Gallup found that COVID’s greatest impact was seen in one extremely crucial area: knowing what to do at work. Understanding what is expected of you at work is “the most fundamental engagement element,” Gallup noted, showing in one poll that workers are lagging in this area as compared with 2020. This is particularly apparent among younger workers, only 45% of whom clearly know what is expected of them at work – down a shocking 7% from 2020.

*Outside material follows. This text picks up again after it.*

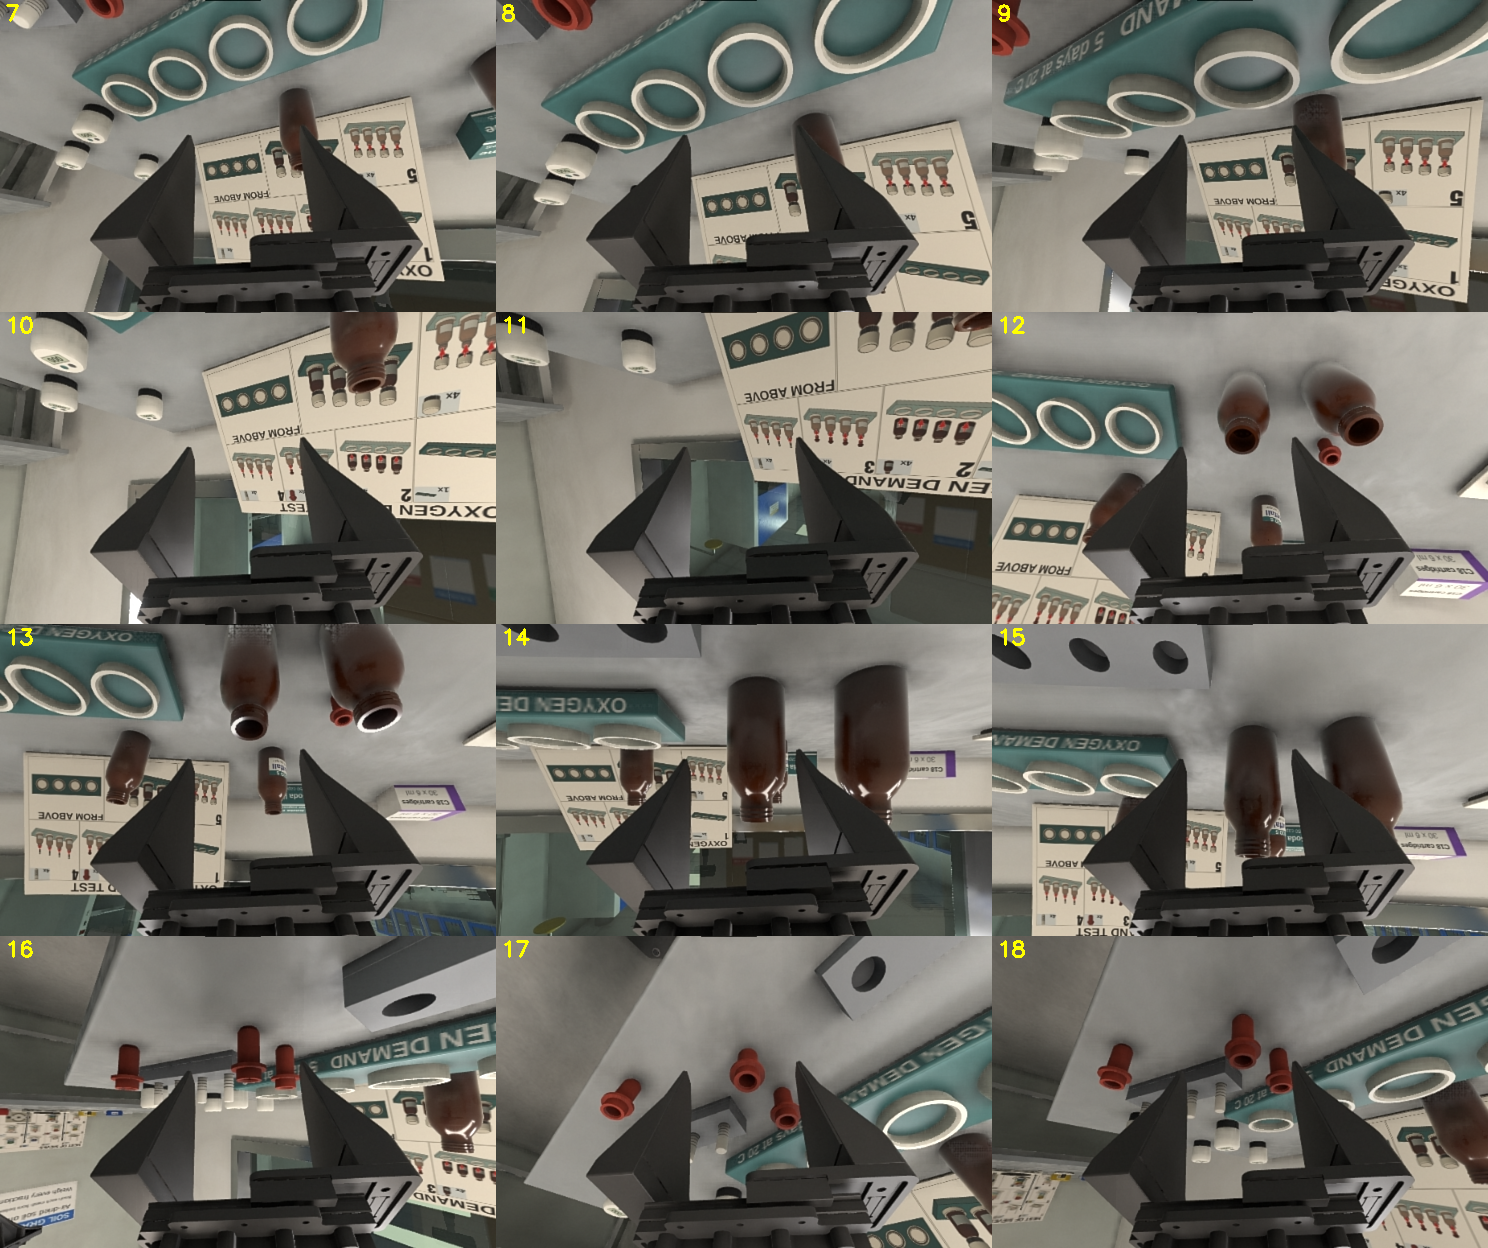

Also hampering work environments in the post-COVID world are the mass resignations during the early days of the pandemic, which led to the restructuring of teams into groups lacking familiarity with one another. Meanwhile, customer expectations continued to shift further in the direction of immediate gratification, meaning that employees now have more job responsibilities than previously expected. And 70% of managers reported having no formal training on how to lead a hybrid team. 

All of this, combined with employees’ confusion in understanding their work expectations, has led to a crisis of engagement. Mentoring is well-equipped to address these issues, but companies still fail to see this.

Why companies don’t view mentorship as important to employee engagement

Many companies believe in a simple recipe to keep employees engaged: good pay and a friendly environment. But employees need more than that to truly thrive and deliver optimal results. 

Polls consistently show that employees want their companies to provide them with a sense of purpose and meaning in their work. They want a genuine, diverse environment that empowers them to feel confident to be their unique selves. 

And, crucially, many of them want to develop meaningful relationships, especially with someone they can identify as a mentor.

So why don’t companies invest in meaningful mentorship, and why is mentorship consistently overlooked in the employee engagement equation? Well, according to Gallup, companies often view mentoring as “an HR thing.”

To many companies, employee engagement should be quantified by surface-level metrics, such as satisfaction with compensation. Because of this, they often fail to invest in engagement in a way that communicates its importance to employees. The issue then snowballs, as organizations can wrongly assume they’ve exhausted all engagement options before they have invested properly. 

In essence, companies don’t view mentorship as important to engagement because they never give mentorship the time and investment necessary to see results in the first place. This is reflected once again by Gallup, showing that nearly 80% of employees worldwide are still not engaged or are actively disengaged at work, despite more effort from companies.

Understanding mentorship’s impact

Measuring mentorship’s impact on employee engagement is the key to understanding its utility. Take this 2019 CNBC/SurveyMonkey Workplace Happiness Survey, which found that 90% of employees with a career mentor are satisfied at work, with another 57% reportedly “very” satisfied. But when an employee does not have a mentor at work, both of those figures dropped by double digits. Meanwhile, workers younger than 45 who have a mentor report being satisfied with their job by margins of up to 20 percentage points higher than workers of the same age who do not have mentors.

While 84% of Fortune 500 companies have a mentorship program in place, it remains clear that mentorship is not viewed as a boon for employee engagement. The conversation must change, reframed in a way that addresses the issue. Employee engagement and mentorship are two sides of same coin – neither can exist in their fullest form without the other. 

There are many ways in which a company can fix a failing mentorship program. Measuring quantitative outcomes is a critical aspect of this. 

But perhaps more important is the recognition that the issue even exists. As stated earlier, a vast reckoning is necessary in order to transform mentorship programs from “an HR thing” into a crucial part of the employee engagement equation.

Change is possible

Mentorship and employee engagement are deeply intertwined. Companies that ignore this connection risk losing their best, most dedicated workers. To foster a culture where employees feel seen, supported, and motivated, organizations must elevate mentorship from a peripheral initiative to a central business strategy. Engagement begins with connection, and mentorship is the bridge that makes it possible.